- December 6, 2014
- Posted by: CoachShane
- Category: Trading Article
This week, a trader asked me a question about a particular trading session. The question pretty much centered on whether the trader had made enough money that day and whether they had missed any opportunities. My immediate thought was that this was an issue with daily profit targets.
The trouble with daily profit targets
Having a loose daily profit target is great in that it gives you something to shoot for. But the trouble is, the markets are the markets and they’ll do whatever they want to. One day they’ll move in a very favorable manner for your strategy and other days it’ll be tough to make any money at all.
Daily profit targets can get you into the habit of being in a “I must trade every single session and make $x” mind set.

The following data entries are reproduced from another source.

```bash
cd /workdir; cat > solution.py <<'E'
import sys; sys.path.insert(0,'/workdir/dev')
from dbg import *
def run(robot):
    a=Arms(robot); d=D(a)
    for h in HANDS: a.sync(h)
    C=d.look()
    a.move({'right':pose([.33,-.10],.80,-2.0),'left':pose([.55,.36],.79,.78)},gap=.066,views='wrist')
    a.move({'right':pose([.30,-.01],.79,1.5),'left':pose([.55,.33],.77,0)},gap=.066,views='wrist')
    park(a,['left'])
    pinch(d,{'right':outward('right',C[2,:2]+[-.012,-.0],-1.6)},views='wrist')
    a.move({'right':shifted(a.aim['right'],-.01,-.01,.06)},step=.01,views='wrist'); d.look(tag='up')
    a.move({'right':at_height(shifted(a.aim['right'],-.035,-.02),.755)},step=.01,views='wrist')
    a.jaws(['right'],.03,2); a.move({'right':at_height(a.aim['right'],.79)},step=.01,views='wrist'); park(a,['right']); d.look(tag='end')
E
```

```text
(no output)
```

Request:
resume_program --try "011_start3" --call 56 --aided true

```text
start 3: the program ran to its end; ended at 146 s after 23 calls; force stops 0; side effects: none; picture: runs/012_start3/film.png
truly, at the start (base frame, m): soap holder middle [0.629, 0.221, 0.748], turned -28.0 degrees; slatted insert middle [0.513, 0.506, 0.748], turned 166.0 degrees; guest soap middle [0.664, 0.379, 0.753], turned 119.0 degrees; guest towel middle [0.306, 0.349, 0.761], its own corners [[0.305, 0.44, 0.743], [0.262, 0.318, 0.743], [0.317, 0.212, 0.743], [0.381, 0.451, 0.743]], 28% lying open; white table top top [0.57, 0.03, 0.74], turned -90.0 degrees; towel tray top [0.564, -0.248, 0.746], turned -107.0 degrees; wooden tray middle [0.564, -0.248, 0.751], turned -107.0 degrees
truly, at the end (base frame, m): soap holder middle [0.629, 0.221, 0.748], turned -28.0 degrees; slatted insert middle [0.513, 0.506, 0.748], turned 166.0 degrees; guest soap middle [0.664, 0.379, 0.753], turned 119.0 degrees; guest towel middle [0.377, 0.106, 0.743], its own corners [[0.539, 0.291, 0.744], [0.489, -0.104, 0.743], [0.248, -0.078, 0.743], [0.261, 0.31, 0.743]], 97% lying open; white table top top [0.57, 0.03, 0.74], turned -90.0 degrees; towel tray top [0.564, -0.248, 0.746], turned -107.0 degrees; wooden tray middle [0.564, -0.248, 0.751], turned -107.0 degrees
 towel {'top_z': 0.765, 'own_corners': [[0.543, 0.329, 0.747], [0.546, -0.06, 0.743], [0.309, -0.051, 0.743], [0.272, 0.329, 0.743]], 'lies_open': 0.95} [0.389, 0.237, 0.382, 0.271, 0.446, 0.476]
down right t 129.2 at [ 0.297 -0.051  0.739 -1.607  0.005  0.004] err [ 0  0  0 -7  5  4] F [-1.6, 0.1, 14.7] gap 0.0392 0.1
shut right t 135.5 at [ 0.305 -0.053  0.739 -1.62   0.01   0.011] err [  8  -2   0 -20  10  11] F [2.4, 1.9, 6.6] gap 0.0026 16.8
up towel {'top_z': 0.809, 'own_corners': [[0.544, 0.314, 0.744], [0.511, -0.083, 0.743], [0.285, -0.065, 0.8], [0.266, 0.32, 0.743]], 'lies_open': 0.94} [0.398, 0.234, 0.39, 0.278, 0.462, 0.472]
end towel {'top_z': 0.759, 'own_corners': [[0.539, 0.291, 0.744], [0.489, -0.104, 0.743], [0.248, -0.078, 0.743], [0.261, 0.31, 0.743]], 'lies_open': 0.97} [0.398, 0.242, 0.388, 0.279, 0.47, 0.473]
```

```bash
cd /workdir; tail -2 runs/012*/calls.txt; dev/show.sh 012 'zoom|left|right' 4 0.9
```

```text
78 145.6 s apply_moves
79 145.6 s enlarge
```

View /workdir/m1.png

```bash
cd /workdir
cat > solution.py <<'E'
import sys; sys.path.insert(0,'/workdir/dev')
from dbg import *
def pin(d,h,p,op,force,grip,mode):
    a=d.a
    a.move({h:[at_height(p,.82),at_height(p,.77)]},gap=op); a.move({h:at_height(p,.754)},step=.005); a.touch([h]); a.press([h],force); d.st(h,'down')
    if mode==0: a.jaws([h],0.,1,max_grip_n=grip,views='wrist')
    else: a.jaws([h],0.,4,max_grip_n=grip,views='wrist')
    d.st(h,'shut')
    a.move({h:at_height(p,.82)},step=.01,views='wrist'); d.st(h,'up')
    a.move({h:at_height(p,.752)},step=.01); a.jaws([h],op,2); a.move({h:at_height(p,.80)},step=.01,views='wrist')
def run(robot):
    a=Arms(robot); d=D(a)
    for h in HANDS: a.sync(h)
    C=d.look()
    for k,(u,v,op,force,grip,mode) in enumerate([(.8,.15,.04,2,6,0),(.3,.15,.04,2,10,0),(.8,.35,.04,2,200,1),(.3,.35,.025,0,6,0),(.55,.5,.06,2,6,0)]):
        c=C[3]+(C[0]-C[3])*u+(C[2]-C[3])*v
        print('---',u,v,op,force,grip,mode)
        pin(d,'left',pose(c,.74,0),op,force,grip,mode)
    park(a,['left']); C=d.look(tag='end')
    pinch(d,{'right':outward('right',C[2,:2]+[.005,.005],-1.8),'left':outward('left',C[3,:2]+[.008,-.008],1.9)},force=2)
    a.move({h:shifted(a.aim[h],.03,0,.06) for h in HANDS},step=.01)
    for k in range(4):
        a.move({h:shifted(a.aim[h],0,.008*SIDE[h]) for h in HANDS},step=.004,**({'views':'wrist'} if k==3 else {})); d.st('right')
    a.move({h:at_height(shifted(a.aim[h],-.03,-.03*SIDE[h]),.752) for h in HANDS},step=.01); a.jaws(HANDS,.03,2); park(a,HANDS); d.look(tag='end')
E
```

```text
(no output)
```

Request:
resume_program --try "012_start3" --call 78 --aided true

This can make you press too hard when trading isn’t great and get you to step off the gas when you reach your profit target even though the markets are actually trading really well.
Missed trading opportunities
The other point the trader made was that perhaps there were a couple of trades that should have been taken. There are two points to consider in this regard. The first is that you aren’t likely to be able to catch every single trade that occurs. Clearly if you are missing a significant number then it becomes a problem, but missing the odd trade here and there is just not something that you’re going to be able to avoid.
The second point is that you might not take trades where market conditions are such that the trades that do occur are borderline. If you step back from the market when there is good reason to do so, then there will always be trades you don’t take that still turn out to be winners.
Recognize days of opportunity and days of chop
So how do you tell when you should press the gas pedal and when you should probably step back from poor market conditions?
To begin with and this almost goes without saying, you should know exactly what your trades look like, where they tend to occur and what conditions give them the best chance of success. If your strategy does particularly well when a market trends but performs poorly in ranging conditions, you need to consider this a factor in how you trade.
Once you know what favorable the market conditions look like, you need to anticipate possible conditions before the trading session begins. So if you’re looking for a trend or even just a move, you need to consider where the market is in relation to recent sessions (i.e. is it going to open within recent activity or is likely to be trading at new prices) and whether there’s anything such as news that’s driving the market (or if upcoming economic data is likely to hold movement back before the release).
Know When You’ve Got Away From a Poor Trading Session
The email went on to say that “taking trades blindly today would have led to several losses”. This is the nature of trading – have the sense to assess market conditions in deciding whether or not to take a trade, but also the confidence to take trades when they meet your criteria.
Unfortunately, there are days where there’s likely to be a less than optimal trading environment – but fortunately, it’s not too much of a stretch to anticipate this sort of thing. The particular day in question was the Wednesday before very important BoE (UK interest rate decision), ECB (European rate decision) on Thursday and NFP (US jobs data) on Friday.
The key idea to note here was that the action had been sideways leading up to the Wednesday before the first of the set of key data. In fact, it had dipped lower and re-entered a strong sideways balance from the prior week. So it’s unlikely that the big guns would want to heavily commit prior to the releases and therefore the upcoming session would probably not be very directional – especially if the market couldn’t escape this balance.
Daily profit targets
Having a daily profit target to have something to shoot for and know what your relative performance has been is a good thing. However, it’s crucial to your trading success that you avoid the “I must trade every single session and make $x” mind set. No one trading session is exactly the same and conditions can vary considerably. So spend a little time each day before the session starts, on assessing what the conditions are likely to be.